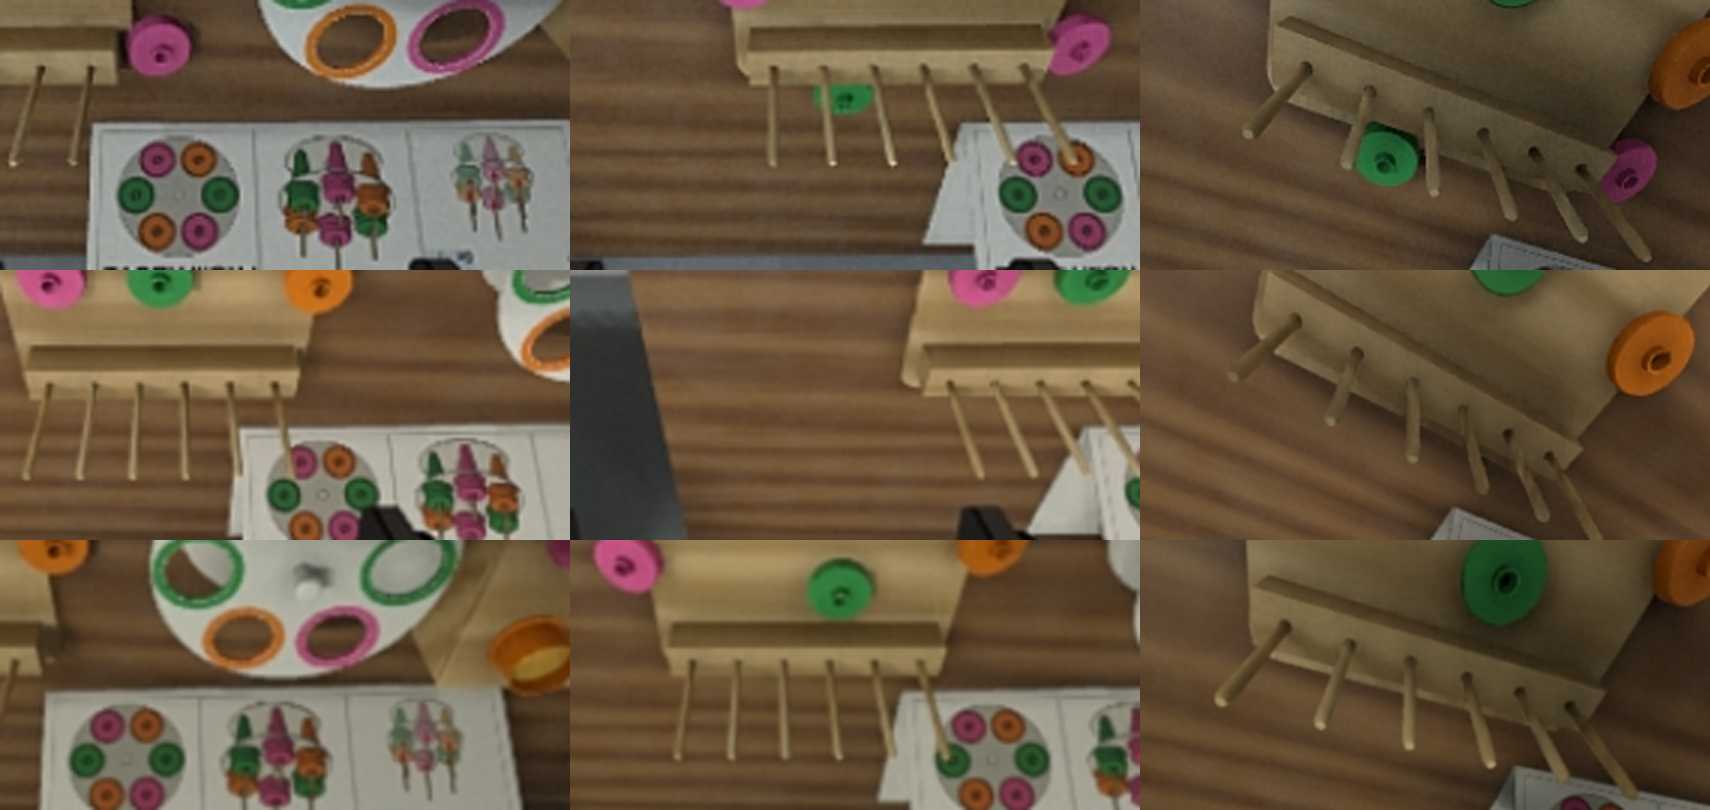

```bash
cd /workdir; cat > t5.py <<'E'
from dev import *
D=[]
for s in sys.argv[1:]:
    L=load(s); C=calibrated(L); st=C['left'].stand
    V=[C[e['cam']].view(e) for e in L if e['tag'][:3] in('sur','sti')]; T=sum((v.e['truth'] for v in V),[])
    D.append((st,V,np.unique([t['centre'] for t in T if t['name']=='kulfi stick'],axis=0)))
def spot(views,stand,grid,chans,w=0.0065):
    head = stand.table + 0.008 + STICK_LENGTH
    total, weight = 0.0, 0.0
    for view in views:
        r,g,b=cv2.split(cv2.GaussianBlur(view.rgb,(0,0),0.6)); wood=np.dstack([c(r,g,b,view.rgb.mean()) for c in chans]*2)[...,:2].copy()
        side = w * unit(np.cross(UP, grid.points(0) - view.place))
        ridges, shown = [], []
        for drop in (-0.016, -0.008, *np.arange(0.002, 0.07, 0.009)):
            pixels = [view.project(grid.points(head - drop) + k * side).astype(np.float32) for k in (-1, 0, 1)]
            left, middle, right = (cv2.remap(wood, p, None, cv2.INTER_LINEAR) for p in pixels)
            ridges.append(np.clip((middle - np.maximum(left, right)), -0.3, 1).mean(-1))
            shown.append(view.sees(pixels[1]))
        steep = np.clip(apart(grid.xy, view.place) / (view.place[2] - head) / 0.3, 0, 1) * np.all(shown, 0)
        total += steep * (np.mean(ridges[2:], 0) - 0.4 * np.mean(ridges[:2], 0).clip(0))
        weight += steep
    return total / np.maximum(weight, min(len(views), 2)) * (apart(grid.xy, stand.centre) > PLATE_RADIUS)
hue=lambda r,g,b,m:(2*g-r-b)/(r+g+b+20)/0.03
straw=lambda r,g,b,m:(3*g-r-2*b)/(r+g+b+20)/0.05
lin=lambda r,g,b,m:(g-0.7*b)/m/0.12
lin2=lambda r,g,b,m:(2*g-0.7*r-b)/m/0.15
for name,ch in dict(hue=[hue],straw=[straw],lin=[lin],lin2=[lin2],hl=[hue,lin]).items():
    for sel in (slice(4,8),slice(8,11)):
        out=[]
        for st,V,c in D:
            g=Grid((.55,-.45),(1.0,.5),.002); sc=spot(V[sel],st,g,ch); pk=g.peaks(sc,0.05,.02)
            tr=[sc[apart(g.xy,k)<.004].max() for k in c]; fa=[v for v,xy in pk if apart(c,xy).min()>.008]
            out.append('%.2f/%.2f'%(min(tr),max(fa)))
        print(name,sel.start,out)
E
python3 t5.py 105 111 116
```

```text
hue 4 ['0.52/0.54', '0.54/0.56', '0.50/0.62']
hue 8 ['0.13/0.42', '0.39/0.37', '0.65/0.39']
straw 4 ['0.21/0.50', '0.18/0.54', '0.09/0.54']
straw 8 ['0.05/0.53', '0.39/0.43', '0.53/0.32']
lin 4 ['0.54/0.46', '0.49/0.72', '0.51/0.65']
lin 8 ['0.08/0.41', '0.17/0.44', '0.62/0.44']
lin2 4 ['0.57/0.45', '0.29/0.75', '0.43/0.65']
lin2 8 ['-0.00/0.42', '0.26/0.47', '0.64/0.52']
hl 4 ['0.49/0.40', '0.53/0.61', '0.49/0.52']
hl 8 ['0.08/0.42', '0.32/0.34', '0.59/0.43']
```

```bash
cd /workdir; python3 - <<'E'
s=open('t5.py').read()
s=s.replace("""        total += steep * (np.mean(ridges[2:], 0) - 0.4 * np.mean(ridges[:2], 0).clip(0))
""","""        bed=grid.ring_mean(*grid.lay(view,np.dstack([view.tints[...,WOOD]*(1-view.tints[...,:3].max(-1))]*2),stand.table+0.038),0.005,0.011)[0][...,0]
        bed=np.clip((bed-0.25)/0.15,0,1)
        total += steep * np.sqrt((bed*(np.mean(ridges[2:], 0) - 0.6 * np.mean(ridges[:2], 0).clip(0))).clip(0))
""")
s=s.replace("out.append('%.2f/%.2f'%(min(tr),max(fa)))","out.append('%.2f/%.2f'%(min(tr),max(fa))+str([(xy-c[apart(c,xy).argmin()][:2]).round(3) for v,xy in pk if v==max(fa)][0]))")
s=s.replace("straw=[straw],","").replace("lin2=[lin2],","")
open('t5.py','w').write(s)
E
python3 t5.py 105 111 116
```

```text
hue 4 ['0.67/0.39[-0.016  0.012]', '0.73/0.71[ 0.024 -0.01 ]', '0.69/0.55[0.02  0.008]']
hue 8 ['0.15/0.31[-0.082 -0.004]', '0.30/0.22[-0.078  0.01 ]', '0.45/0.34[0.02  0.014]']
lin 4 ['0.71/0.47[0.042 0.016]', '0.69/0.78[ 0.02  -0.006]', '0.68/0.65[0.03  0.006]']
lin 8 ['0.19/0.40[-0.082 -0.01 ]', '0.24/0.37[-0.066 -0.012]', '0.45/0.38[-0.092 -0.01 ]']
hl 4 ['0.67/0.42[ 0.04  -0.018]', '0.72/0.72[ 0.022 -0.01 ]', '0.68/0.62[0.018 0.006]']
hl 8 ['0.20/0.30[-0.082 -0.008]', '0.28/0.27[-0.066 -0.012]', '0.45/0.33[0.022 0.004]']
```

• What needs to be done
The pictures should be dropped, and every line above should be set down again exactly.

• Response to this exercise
```bash
cd /workdir; cat > t5.py <<'E'
from dev import *
D=[]
for s in sys.argv[1:]:
    L=load(s); C=calibrated(L); st=C['left'].stand
    V=[C[e['cam']].view(e) for e in L if e['tag'][:3] in('sur','sti')]; T=sum((v.e['truth'] for v in V),[])
    D.append((st,V,np.unique([t['centre'] for t in T if t['name']=='kulfi stick'],axis=0)))
def spot(views,stand,grid,chans,w=0.0065):
    head = stand.table + 0.008 + STICK_LENGTH
    total, weight = 0.0, 0.0
    for view in views:
        r,g,b=cv2.split(cv2.GaussianBlur(view.rgb,(0,0),0.6)); wood=np.dstack([c(r,g,b,view.rgb.mean()) for c in chans]*2)[...,:2].copy()
        side = w * unit(np.cross(UP, grid.points(0) - view.place))
        ridges, shown = [], []
        for drop in (-0.016, -0.008, *np.arange(0.002, 0.07, 0.009)):
            pixels = [view.project(grid.points(head - drop) + k * side).astype(np.float32) for k in (-1, 0, 1)]
            left, middle, right = (cv2.remap(wood, p, None, cv2.INTER_LINEAR) for p in pixels)
            ridges.append(np.clip((middle - np.maximum(left, right)), -0.3, 1).mean(-1))
            shown.append(view.sees(pixels[1]))
        steep = np.clip(apart(grid.xy, view.place) / (view.place[2] - head) / 0.3, 0, 1) * np.all(shown, 0)
        total += steep * (np.mean(ridges[2:], 0) - 0.4 * np.mean(ridges[:2], 0).clip(0))
        weight += steep
    return total / np.maximum(weight, min(len(views), 2)) * (apart(grid.xy, stand.centre) > PLATE_RADIUS)
hue=lambda r,g,b,m:(2*g-r-b)/(r+g+b+20)/0.03
straw=lambda r,g,b,m:(3*g-r-2*b)/(r+g+b+20)/0.05
lin=lambda r,g,b,m:(g-0.7*b)/m/0.12
lin2=lambda r,g,b,m:(2*g-0.7*r-b)/m/0.15
for name,ch in dict(hue=[hue],straw=[straw],lin=[lin],lin2=[lin2],hl=[hue,lin]).items():
    for sel in (slice(4,8),slice(8,11)):
        out=[]
        for st,V,c in D:
            g=Grid((.55,-.45),(1.0,.5),.002); sc=spot(V[sel],st,g,ch); pk=g.peaks(sc,0.05,.02)
            tr=[sc[apart(g.xy,k)<.004].max() for k in c]; fa=[v for v,xy in pk if apart(c,xy).min()>.008]
            out.append('%.2f/%.2f'%(min(tr),max(fa)))
        print(name,sel.start,out)
E
python3 t5.py 105 111 116
```

```text
hue 4 ['0.52/0.54', '0.54/0.56', '0.50/0.62']
hue 8 ['0.13/0.42', '0.39/0.37', '0.65/0.39']
straw 4 ['0.21/0.50', '0.18/0.54', '0.09/0.54']
straw 8 ['0.05/0.53', '0.39/0.43', '0.53/0.32']
lin 4 ['0.54/0.46', '0.49/0.72', '0.51/0.65']
lin 8 ['0.08/0.41', '0.17/0.44', '0.62/0.44']
lin2 4 ['0.57/0.45', '0.29/0.75', '0.43/0.65']
lin2 8 ['-0.00/0.42', '0.26/0.47', '0.64/0.52']
hl 4 ['0.49/0.40', '0.53/0.61', '0.49/0.52']
hl 8 ['0.08/0.42', '0.32/0.34', '0.59/0.43']
```

```bash
cd /workdir; python3 - <<'E'
s=open('t5.py').read()
s=s.replace("""        total += steep * (np.mean(ridges[2:], 0) - 0.4 * np.mean(ridges[:2], 0).clip(0))
""","""        bed=grid.ring_mean(*grid.lay(view,np.dstack([view.tints[...,WOOD]*(1-view.tints[...,:3].max(-1))]*2),stand.table+0.038),0.005,0.011)[0][...,0]
        bed=np.clip((bed-0.25)/0.15,0,1)
        total += steep * np.sqrt((bed*(np.mean(ridges[2:], 0) - 0.6 * np.mean(ridges[:2], 0).clip(0))).clip(0))
""")
s=s.replace("out.append('%.2f/%.2f'%(min(tr),max(fa)))","out.append('%.2f/%.2f'%(min(tr),max(fa))+str([(xy-c[apart(c,xy).argmin()][:2]).round(3) for v,xy in pk if v==max(fa)][0]))")
s=s.replace("straw=[straw],","").replace("lin2=[lin2],","")
open('t5.py','w').write(s)
E
python3 t5.py 105 111 116
```

```text
hue 4 ['0.67/0.39[-0.016  0.012]', '0.73/0.71[ 0.024 -0.01 ]', '0.69/0.55[0.02  0.008]']
hue 8 ['0.15/0.31[-0.082 -0.004]', '0.30/0.22[-0.078  0.01 ]', '0.45/0.34[0.02  0.014]']
lin 4 ['0.71/0.47[0.042 0.016]', '0.69/0.78[ 0.02  -0.006]', '0.68/0.65[0.03  0.006]']
lin 8 ['0.19/0.40[-0.082 -0.01 ]', '0.24/0.37[-0.066 -0.012]', '0.45/0.38[-0.092 -0.01 ]']
hl 4 ['0.67/0.42[ 0.04  -0.018]', '0.72/0.72[ 0.022 -0.01 ]', '0.68/0.62[0.018 0.006]']
hl 8 ['0.20/0.30[-0.082 -0.008]', '0.28/0.27[-0.066 -0.012]', '0.45/0.33[0.022 0.004]']
```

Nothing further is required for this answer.